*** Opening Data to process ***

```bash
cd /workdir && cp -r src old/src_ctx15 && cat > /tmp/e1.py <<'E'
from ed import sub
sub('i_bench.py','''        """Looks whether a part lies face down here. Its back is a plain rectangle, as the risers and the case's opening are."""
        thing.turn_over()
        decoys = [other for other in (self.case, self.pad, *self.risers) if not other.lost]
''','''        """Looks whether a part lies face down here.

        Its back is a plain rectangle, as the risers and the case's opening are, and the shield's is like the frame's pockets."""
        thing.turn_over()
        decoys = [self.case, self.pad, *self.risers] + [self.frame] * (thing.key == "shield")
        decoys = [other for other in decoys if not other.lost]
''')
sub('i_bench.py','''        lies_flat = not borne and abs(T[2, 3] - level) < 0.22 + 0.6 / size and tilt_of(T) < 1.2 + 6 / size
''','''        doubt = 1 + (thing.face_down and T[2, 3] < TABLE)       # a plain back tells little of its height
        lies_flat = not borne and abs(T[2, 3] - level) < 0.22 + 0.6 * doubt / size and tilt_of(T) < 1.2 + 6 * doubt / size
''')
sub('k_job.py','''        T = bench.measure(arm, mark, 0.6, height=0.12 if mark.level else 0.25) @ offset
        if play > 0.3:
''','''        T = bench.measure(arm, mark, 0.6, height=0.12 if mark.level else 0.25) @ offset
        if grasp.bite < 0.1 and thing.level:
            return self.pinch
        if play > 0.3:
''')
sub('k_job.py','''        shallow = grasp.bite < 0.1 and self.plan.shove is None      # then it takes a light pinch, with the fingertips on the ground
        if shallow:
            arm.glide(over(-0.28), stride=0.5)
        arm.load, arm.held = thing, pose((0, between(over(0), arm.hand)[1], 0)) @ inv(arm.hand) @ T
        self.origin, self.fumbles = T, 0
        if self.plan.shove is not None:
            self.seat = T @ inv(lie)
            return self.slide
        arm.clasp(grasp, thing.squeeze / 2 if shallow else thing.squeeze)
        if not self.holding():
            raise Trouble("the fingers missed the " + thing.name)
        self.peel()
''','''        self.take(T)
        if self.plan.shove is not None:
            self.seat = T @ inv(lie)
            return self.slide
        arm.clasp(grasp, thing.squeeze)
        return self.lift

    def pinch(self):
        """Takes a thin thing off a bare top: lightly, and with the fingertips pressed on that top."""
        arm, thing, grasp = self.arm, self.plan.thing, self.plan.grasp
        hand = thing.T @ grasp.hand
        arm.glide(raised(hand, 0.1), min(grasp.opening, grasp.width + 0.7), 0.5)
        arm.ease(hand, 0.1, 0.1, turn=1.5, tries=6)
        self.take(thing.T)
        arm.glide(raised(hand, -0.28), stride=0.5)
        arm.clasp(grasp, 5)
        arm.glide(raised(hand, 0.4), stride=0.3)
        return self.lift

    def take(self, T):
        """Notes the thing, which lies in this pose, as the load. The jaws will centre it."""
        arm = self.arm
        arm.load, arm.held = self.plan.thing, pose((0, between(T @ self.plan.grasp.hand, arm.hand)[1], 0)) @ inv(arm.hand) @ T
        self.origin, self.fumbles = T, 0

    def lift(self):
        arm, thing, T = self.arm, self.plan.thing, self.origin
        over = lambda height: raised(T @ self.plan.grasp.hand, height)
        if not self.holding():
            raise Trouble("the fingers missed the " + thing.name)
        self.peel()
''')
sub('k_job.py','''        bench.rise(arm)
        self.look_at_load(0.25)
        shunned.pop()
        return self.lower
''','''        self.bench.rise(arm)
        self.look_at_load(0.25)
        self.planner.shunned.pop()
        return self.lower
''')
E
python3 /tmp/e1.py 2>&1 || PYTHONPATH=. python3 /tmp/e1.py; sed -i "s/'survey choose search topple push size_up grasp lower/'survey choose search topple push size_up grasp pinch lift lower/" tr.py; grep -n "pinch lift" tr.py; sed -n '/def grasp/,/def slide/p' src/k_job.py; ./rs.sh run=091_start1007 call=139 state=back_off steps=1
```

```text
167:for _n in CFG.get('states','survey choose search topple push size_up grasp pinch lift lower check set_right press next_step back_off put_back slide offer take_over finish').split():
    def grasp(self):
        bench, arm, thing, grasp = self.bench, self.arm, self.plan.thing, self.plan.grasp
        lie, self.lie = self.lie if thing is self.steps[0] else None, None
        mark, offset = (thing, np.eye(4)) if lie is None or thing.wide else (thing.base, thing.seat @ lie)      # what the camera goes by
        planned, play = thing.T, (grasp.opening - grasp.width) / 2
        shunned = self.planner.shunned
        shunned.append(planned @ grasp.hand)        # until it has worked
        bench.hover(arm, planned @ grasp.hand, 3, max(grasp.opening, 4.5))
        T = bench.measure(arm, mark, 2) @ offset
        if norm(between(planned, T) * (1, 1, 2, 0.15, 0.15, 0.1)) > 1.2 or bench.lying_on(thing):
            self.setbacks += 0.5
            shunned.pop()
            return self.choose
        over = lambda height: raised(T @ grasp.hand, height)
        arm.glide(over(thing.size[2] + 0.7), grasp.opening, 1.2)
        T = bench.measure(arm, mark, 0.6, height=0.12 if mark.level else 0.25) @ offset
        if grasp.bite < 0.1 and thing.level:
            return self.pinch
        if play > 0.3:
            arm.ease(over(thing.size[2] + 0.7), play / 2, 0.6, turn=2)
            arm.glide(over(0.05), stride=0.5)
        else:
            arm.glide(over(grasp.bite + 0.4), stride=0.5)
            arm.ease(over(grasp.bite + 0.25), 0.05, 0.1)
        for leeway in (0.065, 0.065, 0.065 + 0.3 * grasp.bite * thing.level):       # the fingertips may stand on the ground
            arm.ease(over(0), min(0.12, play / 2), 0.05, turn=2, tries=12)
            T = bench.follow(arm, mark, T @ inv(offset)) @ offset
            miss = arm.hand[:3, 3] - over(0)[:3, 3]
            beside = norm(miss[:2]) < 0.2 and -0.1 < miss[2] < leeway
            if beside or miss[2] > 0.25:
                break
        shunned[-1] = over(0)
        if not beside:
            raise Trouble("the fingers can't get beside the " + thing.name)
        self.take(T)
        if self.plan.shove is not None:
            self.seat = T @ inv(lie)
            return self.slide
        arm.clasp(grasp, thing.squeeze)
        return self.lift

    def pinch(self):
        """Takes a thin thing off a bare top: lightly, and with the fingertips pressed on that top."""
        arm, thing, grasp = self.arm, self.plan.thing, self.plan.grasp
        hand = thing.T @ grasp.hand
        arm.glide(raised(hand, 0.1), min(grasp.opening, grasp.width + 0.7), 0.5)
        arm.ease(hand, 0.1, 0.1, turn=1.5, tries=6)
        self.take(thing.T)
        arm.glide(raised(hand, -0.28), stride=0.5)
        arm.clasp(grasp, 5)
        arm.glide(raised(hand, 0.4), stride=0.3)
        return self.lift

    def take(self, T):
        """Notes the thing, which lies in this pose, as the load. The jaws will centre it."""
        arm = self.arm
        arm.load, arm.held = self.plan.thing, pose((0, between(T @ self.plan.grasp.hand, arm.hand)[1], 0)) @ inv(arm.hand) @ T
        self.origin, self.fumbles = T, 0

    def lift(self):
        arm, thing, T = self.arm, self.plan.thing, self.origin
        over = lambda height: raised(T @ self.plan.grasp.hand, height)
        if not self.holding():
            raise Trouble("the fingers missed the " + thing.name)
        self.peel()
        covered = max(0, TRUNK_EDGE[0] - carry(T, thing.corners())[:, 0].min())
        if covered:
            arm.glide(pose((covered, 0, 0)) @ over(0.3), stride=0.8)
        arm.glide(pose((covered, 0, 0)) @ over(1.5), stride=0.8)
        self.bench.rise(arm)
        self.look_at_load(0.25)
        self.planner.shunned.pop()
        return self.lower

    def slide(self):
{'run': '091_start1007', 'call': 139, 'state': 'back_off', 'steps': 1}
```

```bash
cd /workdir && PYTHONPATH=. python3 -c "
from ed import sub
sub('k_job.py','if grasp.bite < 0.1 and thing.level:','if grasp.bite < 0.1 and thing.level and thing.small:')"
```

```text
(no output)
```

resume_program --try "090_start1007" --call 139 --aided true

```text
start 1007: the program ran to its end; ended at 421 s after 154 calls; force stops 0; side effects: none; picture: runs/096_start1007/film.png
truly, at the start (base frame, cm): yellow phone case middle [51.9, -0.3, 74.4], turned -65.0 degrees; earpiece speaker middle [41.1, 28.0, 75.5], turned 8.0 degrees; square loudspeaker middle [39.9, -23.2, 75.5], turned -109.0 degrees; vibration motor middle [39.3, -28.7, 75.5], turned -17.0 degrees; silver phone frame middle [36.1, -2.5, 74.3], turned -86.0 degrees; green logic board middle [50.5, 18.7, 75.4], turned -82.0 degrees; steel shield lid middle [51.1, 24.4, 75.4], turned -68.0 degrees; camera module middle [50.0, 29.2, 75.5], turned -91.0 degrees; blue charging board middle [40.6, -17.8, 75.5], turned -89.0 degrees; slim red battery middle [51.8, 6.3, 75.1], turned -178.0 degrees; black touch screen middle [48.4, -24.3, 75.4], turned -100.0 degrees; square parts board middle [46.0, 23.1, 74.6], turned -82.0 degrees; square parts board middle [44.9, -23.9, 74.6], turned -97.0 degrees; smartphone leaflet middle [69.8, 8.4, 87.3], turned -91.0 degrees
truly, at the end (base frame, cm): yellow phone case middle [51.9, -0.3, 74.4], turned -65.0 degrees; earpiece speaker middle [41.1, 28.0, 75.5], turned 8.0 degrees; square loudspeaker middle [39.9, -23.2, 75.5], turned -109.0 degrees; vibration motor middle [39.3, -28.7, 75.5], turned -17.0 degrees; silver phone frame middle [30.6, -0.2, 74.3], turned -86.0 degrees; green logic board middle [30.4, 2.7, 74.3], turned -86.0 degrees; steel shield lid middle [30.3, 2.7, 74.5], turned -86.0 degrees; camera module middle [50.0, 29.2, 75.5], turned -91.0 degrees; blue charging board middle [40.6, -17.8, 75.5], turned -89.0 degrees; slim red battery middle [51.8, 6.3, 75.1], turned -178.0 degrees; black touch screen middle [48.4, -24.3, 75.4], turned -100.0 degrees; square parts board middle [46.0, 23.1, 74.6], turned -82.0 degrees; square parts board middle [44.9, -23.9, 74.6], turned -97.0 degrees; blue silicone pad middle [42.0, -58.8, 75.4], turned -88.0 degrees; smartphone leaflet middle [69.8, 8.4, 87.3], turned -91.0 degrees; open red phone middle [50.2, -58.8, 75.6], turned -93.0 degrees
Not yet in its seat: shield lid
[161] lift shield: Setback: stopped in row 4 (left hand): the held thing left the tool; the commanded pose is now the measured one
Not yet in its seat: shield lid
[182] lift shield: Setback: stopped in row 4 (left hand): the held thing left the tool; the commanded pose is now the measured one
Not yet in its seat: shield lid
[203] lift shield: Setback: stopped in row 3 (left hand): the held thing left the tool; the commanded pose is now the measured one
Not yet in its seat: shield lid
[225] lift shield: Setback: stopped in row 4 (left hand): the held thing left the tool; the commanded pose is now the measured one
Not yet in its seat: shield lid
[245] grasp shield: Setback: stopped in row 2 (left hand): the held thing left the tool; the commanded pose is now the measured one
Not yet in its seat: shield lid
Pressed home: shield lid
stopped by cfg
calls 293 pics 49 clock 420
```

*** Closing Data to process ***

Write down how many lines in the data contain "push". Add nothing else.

2